After retrieving relevant results, a search engine needs to rank them. ​​Learning-to-rank (LTR) is a type of machine learning that improves ranking and assists with precision. It includes supervised, unsupervised, and reinforcement learning. There are also variations like semi-supervised learning. Each of these solutions offers AI ranking capabilities to deliver improved results over more simpler statistical methods.  

Positive reinforcement such as clicks, conversions, signups, ratings, etc., can be used to improve ranking automatically. At Algolia, our Dynamic Re-ranking (DRR) capability mainly uses clicks as there is significantly more available data (faster to get to higher confidence), but we also use later events if there is sufficient data. Results can be further refined with personalization, merchandising, and other curated results. While customers can rely on the automation, they still have control to display or rerank results however they want. 

We highly encourage organizations to connect as much business data as possible so search results can be optimized automatically. In fact, true AI search is also continually learning from clickstream data. There’s a smart interplay between AI-powered retrieval and ranking. 

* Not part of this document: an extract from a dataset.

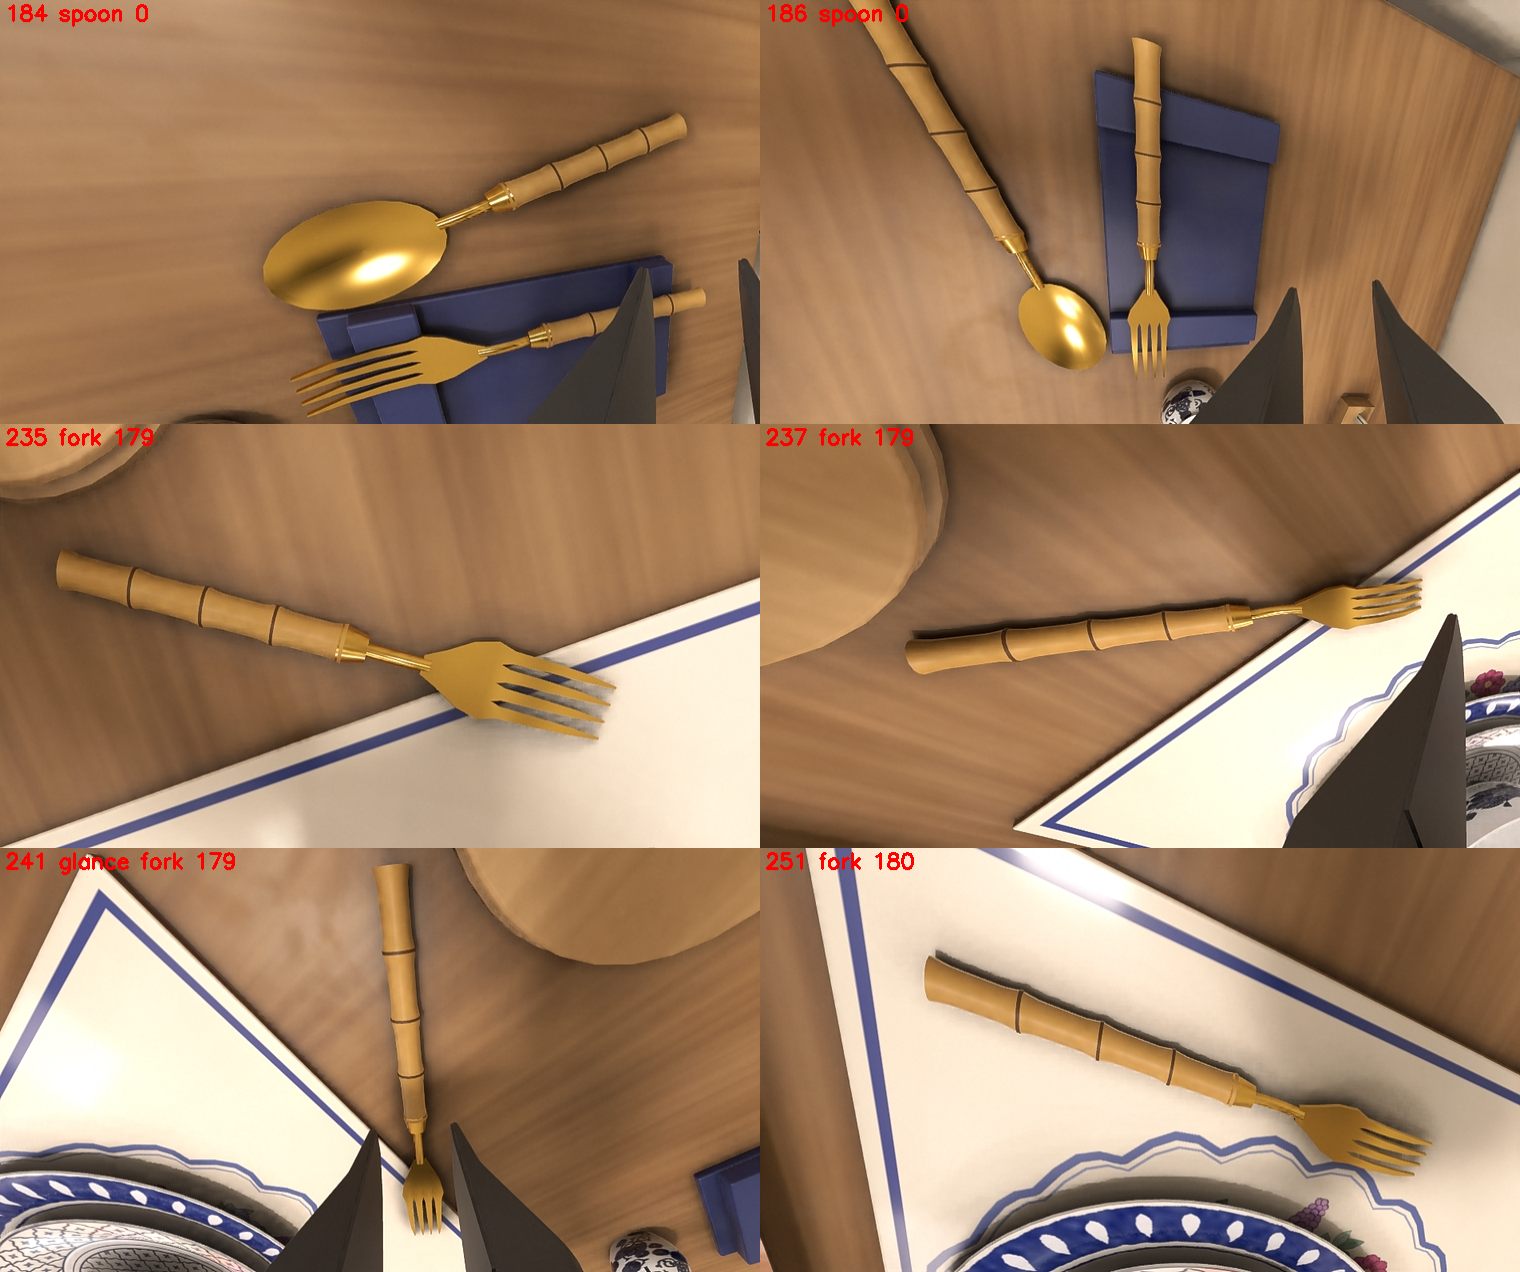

  • Better initial relevance drives higher interactions with visitors
  • Higher clicks, conversions, and other positive signals improve re-ranking
  • This is fed back into the retrieval engine to improve relevance

Next steps for marketplace retailers 

It took Amazon, eBay, and marketplace providers decades and thousands of specialist engineers to build scalable artificial intelligence for search. With our hybrid AI solution, Algolia NeuralSearch™ Search and Discovery, it can now be accomplished by anyone in minutes. Better results improve user experience, overall conversion rates, customer lifetime value, segment growth, and other KPIs.